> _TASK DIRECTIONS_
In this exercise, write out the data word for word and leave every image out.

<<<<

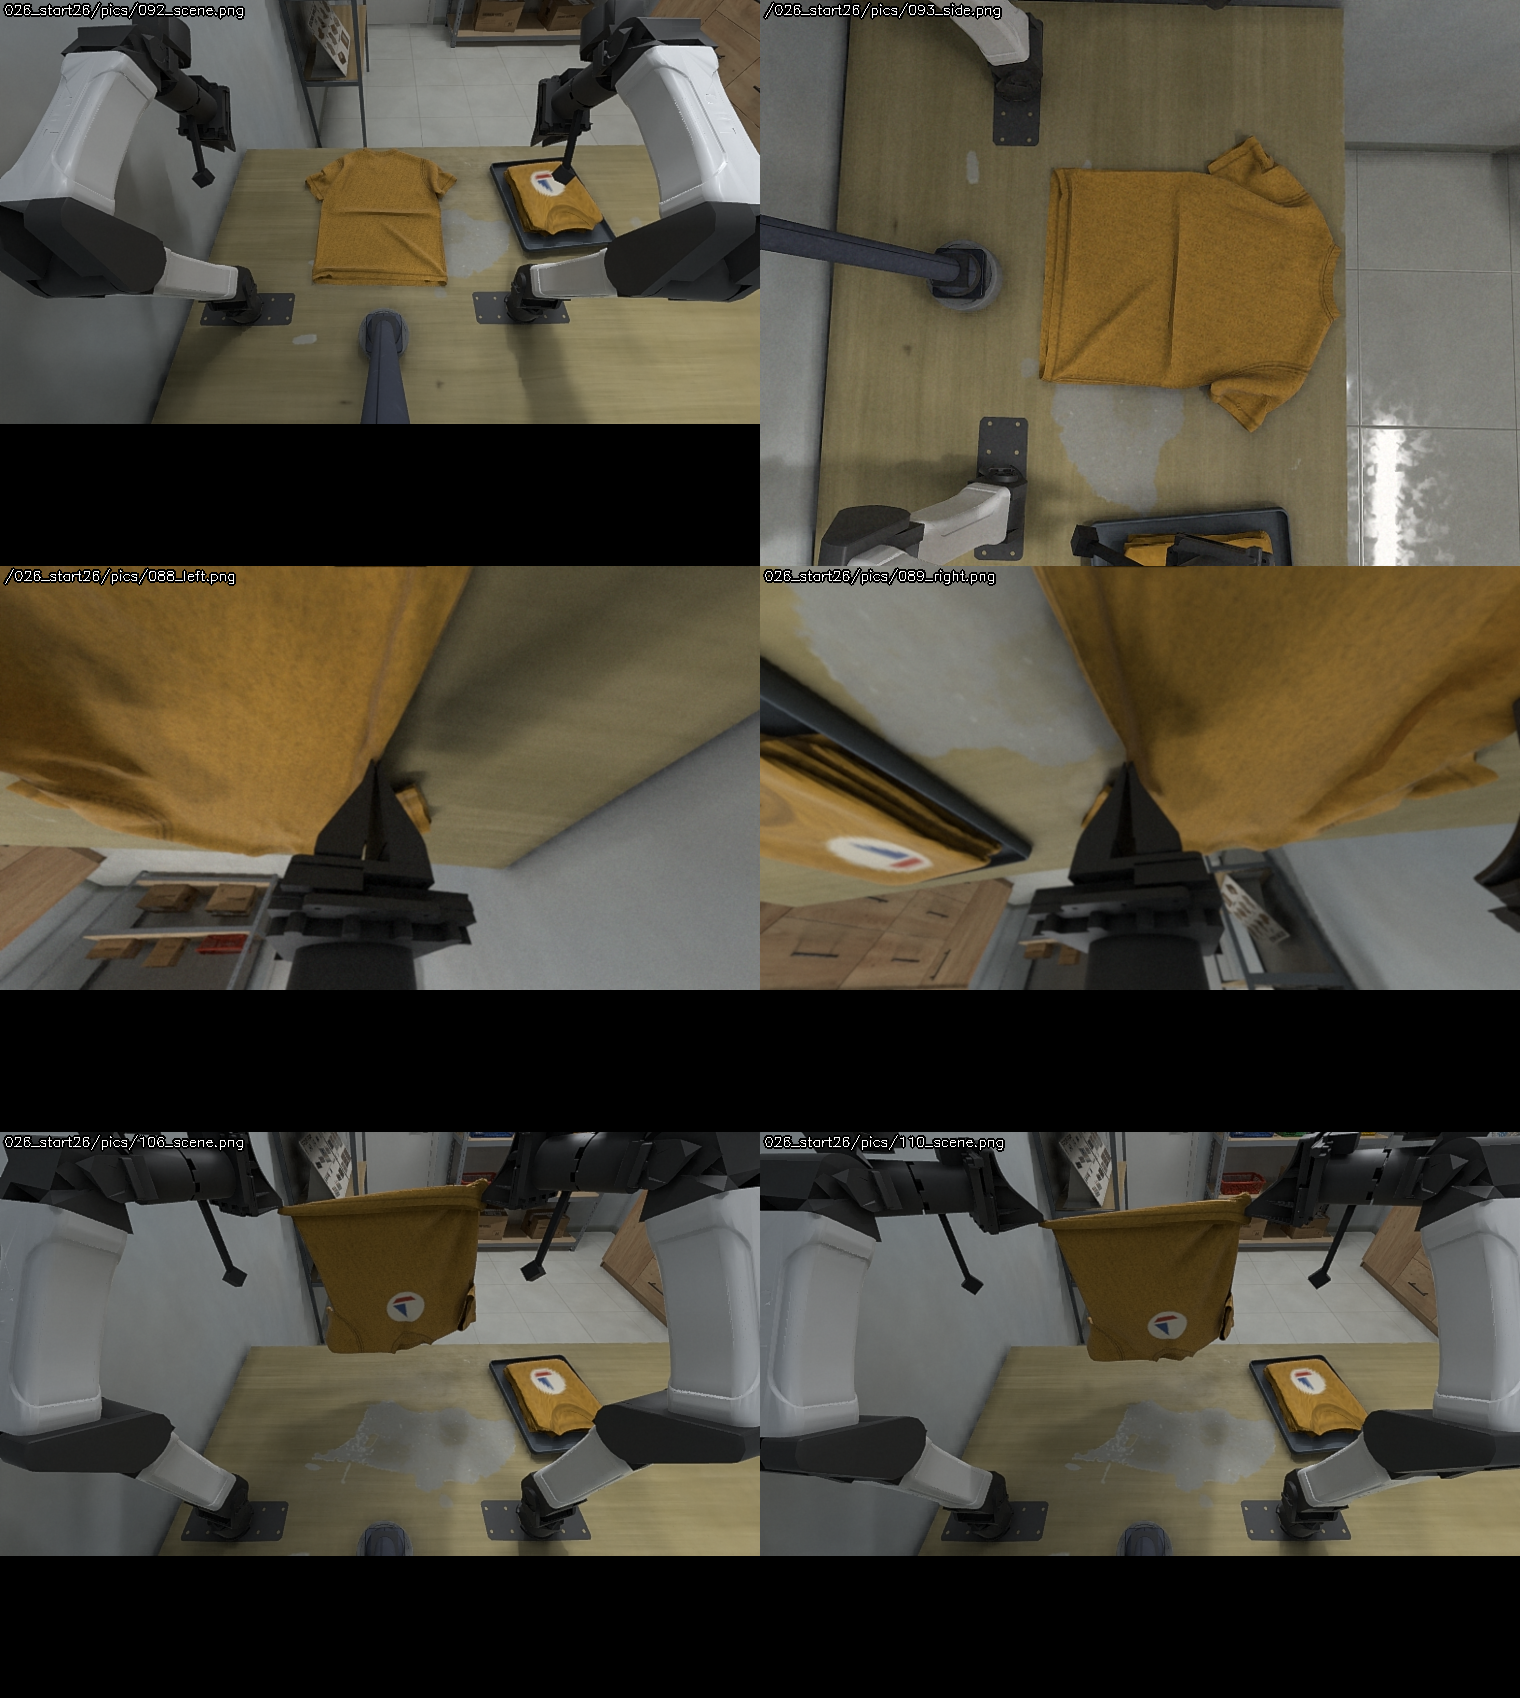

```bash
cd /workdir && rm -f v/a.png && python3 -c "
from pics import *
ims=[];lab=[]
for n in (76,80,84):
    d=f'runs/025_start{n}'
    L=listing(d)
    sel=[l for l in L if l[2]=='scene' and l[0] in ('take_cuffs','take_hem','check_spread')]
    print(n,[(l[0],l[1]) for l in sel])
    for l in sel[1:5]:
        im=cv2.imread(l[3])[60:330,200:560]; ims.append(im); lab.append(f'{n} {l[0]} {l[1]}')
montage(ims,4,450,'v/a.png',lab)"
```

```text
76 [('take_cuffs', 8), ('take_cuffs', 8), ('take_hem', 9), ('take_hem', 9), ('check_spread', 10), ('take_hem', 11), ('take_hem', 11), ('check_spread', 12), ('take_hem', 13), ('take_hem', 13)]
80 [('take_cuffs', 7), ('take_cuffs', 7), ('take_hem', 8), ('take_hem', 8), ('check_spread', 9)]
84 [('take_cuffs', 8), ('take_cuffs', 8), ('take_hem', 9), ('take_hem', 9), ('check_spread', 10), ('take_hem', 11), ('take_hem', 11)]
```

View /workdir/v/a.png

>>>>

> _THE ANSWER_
```bash
cd /workdir && rm -f v/a.png && python3 -c "
from pics import *
ims=[];lab=[]
for n in (76,80,84):
    d=f'runs/025_start{n}'
    L=listing(d)
    sel=[l for l in L if l[2]=='scene' and l[0] in ('take_cuffs','take_hem','check_spread')]
    print(n,[(l[0],l[1]) for l in sel])
    for l in sel[1:5]:
        im=cv2.imread(l[3])[60:330,200:560]; ims.append(im); lab.append(f'{n} {l[0]} {l[1]}')
montage(ims,4,450,'v/a.png',lab)"
```

```text
76 [('take_cuffs', 8), ('take_cuffs', 8), ('take_hem', 9), ('take_hem', 9), ('check_spread', 10), ('take_hem', 11), ('take_hem', 11), ('check_spread', 12), ('take_hem', 13), ('take_hem', 13)]
80 [('take_cuffs', 7), ('take_cuffs', 7), ('take_hem', 8), ('take_hem', 8), ('check_spread', 9)]
84 [('take_cuffs', 8), ('take_cuffs', 8), ('take_hem', 9), ('take_hem', 9), ('check_spread', 10), ('take_hem', 11), ('take_hem', 11)]
```

View /workdir/v/a.png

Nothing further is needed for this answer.